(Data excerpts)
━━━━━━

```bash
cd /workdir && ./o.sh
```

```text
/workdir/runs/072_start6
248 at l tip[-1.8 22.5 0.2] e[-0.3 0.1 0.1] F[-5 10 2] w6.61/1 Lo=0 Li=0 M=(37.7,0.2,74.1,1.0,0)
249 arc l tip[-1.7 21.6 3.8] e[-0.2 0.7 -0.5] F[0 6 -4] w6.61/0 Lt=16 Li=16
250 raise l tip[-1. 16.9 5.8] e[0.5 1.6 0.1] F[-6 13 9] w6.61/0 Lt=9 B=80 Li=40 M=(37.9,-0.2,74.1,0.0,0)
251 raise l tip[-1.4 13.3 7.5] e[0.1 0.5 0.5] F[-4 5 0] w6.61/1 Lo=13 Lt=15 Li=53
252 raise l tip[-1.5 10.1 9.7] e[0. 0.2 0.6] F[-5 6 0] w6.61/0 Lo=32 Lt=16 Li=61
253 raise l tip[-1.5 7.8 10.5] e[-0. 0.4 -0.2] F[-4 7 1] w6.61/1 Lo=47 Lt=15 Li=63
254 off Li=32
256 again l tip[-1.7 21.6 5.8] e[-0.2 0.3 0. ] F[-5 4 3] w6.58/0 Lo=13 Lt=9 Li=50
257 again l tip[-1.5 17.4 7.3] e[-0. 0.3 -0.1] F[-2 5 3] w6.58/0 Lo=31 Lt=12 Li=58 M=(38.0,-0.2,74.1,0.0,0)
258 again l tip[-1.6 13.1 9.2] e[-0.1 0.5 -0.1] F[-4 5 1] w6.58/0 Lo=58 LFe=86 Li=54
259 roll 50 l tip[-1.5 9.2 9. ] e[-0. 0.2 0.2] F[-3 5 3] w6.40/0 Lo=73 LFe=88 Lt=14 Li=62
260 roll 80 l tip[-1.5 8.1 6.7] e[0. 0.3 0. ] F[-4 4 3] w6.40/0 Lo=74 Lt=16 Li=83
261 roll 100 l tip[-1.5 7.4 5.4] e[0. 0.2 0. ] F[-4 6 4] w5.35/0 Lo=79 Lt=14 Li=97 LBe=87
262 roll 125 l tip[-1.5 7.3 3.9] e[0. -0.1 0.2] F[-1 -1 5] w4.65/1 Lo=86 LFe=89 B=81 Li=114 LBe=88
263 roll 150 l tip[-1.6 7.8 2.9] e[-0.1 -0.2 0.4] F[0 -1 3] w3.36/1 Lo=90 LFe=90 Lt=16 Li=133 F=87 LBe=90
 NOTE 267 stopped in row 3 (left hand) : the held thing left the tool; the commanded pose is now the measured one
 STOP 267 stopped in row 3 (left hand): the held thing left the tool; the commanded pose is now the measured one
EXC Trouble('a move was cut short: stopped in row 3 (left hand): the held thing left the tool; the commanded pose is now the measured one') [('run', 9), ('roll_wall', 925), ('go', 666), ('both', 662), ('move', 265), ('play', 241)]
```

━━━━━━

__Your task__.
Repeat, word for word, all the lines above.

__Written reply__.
```bash
cd /workdir && ./o.sh
```

```text
/workdir/runs/072_start6
248 at l tip[-1.8 22.5 0.2] e[-0.3 0.1 0.1] F[-5 10 2] w6.61/1 Lo=0 Li=0 M=(37.7,0.2,74.1,1.0,0)
249 arc l tip[-1.7 21.6 3.8] e[-0.2 0.7 -0.5] F[0 6 -4] w6.61/0 Lt=16 Li=16
250 raise l tip[-1. 16.9 5.8] e[0.5 1.6 0.1] F[-6 13 9] w6.61/0 Lt=9 B=80 Li=40 M=(37.9,-0.2,74.1,0.0,0)
251 raise l tip[-1.4 13.3 7.5] e[0.1 0.5 0.5] F[-4 5 0] w6.61/1 Lo=13 Lt=15 Li=53
252 raise l tip[-1.5 10.1 9.7] e[0. 0.2 0.6] F[-5 6 0] w6.61/0 Lo=32 Lt=16 Li=61
253 raise l tip[-1.5 7.8 10.5] e[-0. 0.4 -0.2] F[-4 7 1] w6.61/1 Lo=47 Lt=15 Li=63
254 off Li=32
256 again l tip[-1.7 21.6 5.8] e[-0.2 0.3 0. ] F[-5 4 3] w6.58/0 Lo=13 Lt=9 Li=50
257 again l tip[-1.5 17.4 7.3] e[-0. 0.3 -0.1] F[-2 5 3] w6.58/0 Lo=31 Lt=12 Li=58 M=(38.0,-0.2,74.1,0.0,0)
258 again l tip[-1.6 13.1 9.2] e[-0.1 0.5 -0.1] F[-4 5 1] w6.58/0 Lo=58 LFe=86 Li=54
259 roll 50 l tip[-1.5 9.2 9. ] e[-0. 0.2 0.2] F[-3 5 3] w6.40/0 Lo=73 LFe=88 Lt=14 Li=62
260 roll 80 l tip[-1.5 8.1 6.7] e[0. 0.3 0. ] F[-4 4 3] w6.40/0 Lo=74 Lt=16 Li=83
261 roll 100 l tip[-1.5 7.4 5.4] e[0. 0.2 0. ] F[-4 6 4] w5.35/0 Lo=79 Lt=14 Li=97 LBe=87
262 roll 125 l tip[-1.5 7.3 3.9] e[0. -0.1 0.2] F[-1 -1 5] w4.65/1 Lo=86 LFe=89 B=81 Li=114 LBe=88
263 roll 150 l tip[-1.6 7.8 2.9] e[-0.1 -0.2 0.4] F[0 -1 3] w3.36/1 Lo=90 LFe=90 Lt=16 Li=133 F=87 LBe=90
 NOTE 267 stopped in row 3 (left hand) : the held thing left the tool; the commanded pose is now the measured one
 STOP 267 stopped in row 3 (left hand): the held thing left the tool; the commanded pose is now the measured one
EXC Trouble('a move was cut short: stopped in row 3 (left hand): the held thing left the tool; the commanded pose is now the measured one') [('run', 9), ('roll_wall', 925), ('go', 666), ('both', 662), ('move', 265), ('play', 241)]
```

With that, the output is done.